Class LevenbergMarquardtOptimizer

java.lang.Object
org.apache.commons.math3.fitting.leastsquares.LevenbergMarquardtOptimizer
All Implemented Interfaces:
LeastSquaresOptimizer

public class LevenbergMarquardtOptimizer extends Object implements LeastSquaresOptimizer
This class solves a least-squares problem using the Levenberg-Marquardt algorithm.

This implementation should work even for over-determined systems (i.e. systems having more point than equations). Over-determined systems are solved by ignoring the point which have the smallest impact according to their jacobian column norm. Only the rank of the matrix and some loop bounds are changed to implement this.

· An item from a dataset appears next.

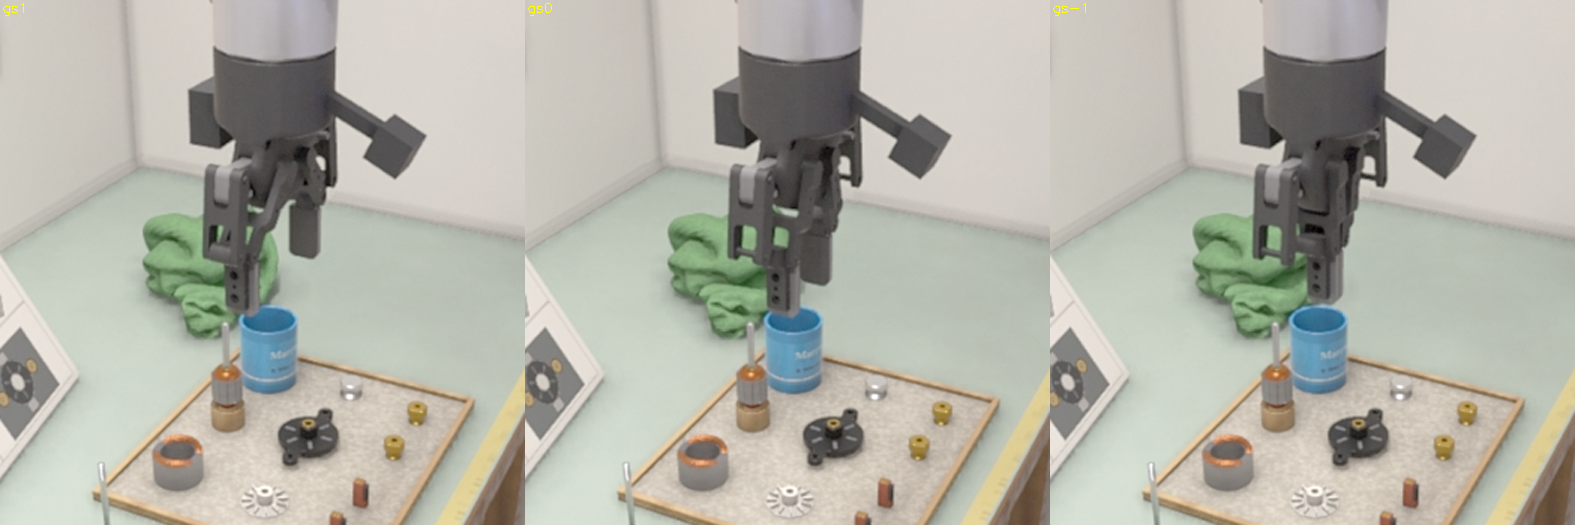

The resolution engine is a simple translation of the MINPACK lmder routine with minor changes. The changes include the over-determined resolution, the use of inherited convergence checker and the Q.R. decomposition which has been rewritten following the algorithm described in the P. Lascaux and R. Theodor book Analyse numérique matricielle appliquée à l'art de l'ingénieur, Masson 1986.

The authors of the original fortran version are:

  • Argonne National Laboratory. MINPACK project. March 1980
  • Burton S. Garbow
  • Kenneth E. Hillstrom
  • Jorge J. More
The redistribution policy for MINPACK is available here, for convenience, it is reproduced below.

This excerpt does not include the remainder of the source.